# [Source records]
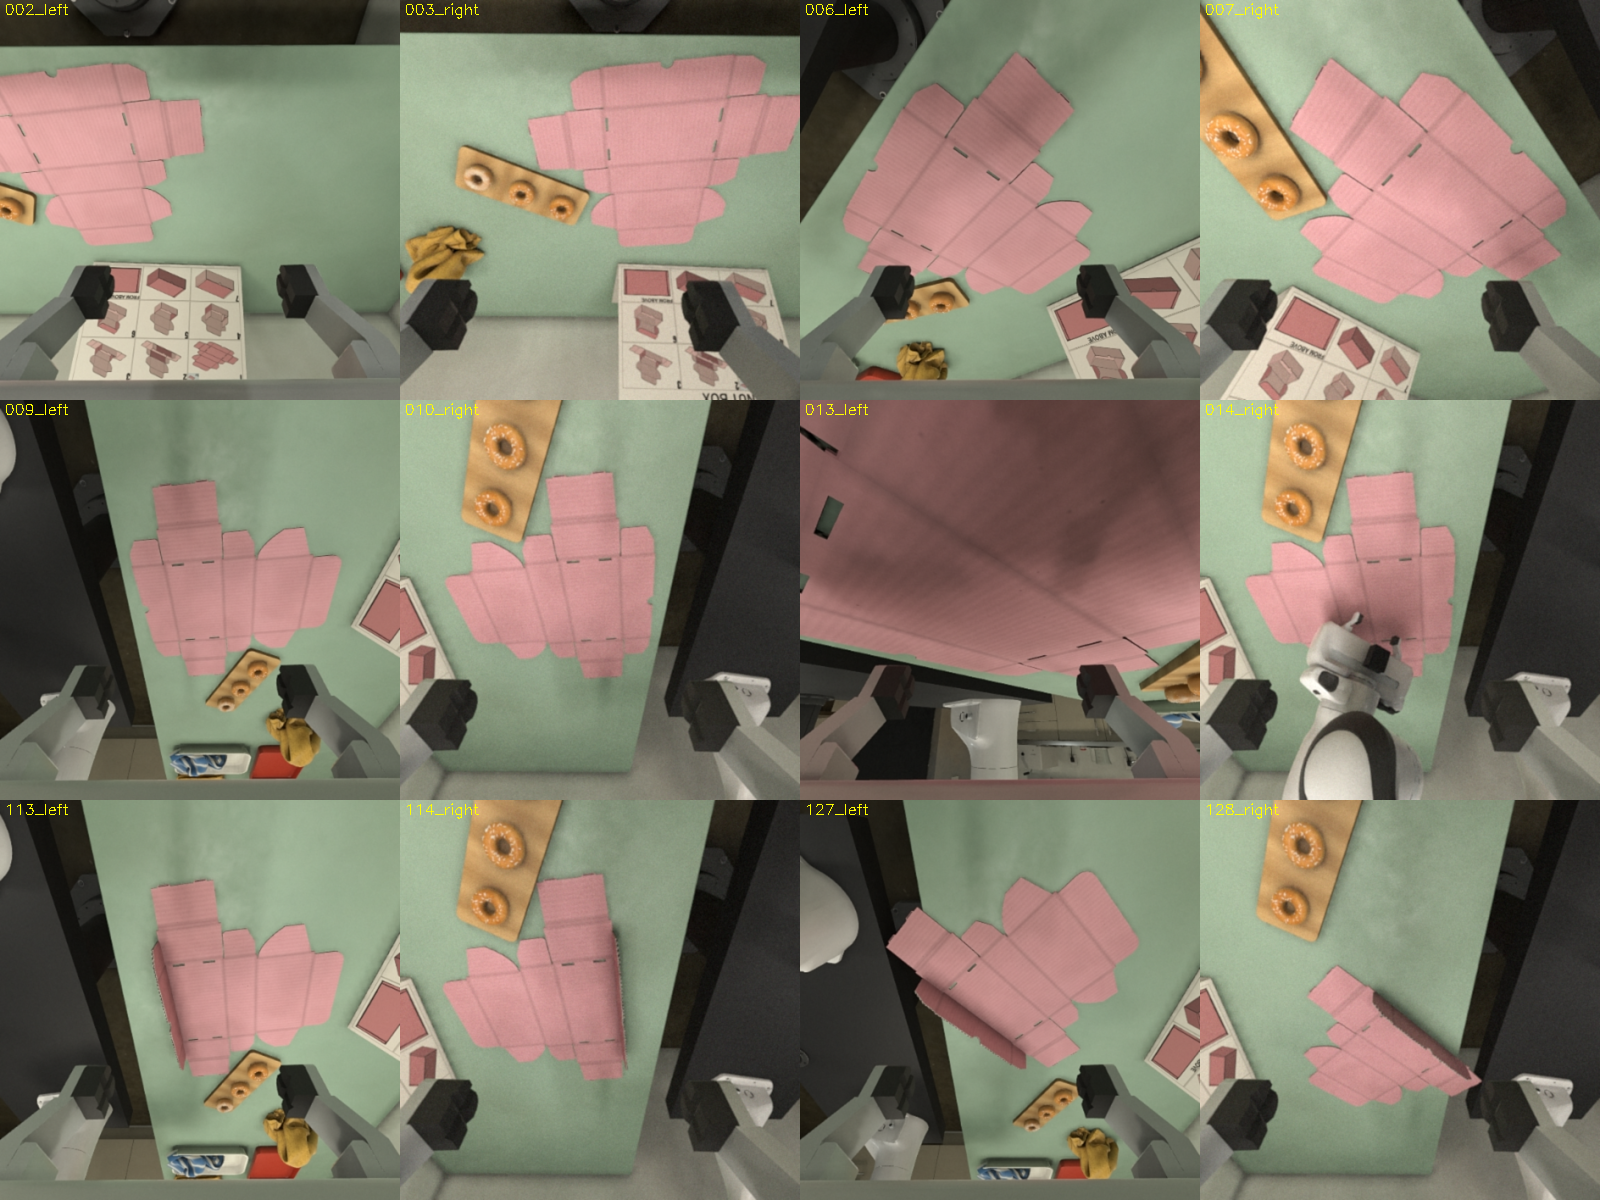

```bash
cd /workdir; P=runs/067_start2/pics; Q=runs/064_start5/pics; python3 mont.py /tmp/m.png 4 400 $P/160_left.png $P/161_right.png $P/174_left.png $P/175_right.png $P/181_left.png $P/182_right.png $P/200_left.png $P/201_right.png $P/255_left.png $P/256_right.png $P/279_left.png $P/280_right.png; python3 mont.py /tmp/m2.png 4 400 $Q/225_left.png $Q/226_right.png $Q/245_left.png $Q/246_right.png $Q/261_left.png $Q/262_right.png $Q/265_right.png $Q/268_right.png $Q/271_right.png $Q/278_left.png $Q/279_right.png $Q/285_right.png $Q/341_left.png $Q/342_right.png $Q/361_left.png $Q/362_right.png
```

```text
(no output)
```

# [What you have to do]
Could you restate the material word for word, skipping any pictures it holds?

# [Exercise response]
```bash
cd /workdir; P=runs/067_start2/pics; Q=runs/064_start5/pics; python3 mont.py /tmp/m.png 4 400 $P/160_left.png $P/161_right.png $P/174_left.png $P/175_right.png $P/181_left.png $P/182_right.png $P/200_left.png $P/201_right.png $P/255_left.png $P/256_right.png $P/279_left.png $P/280_right.png; python3 mont.py /tmp/m2.png 4 400 $Q/225_left.png $Q/226_right.png $Q/245_left.png $Q/246_right.png $Q/261_left.png $Q/262_right.png $Q/265_right.png $Q/268_right.png $Q/271_right.png $Q/278_left.png $Q/279_right.png $Q/285_right.png $Q/341_left.png $Q/342_right.png $Q/361_left.png $Q/362_right.png
```

```text
(no output)
```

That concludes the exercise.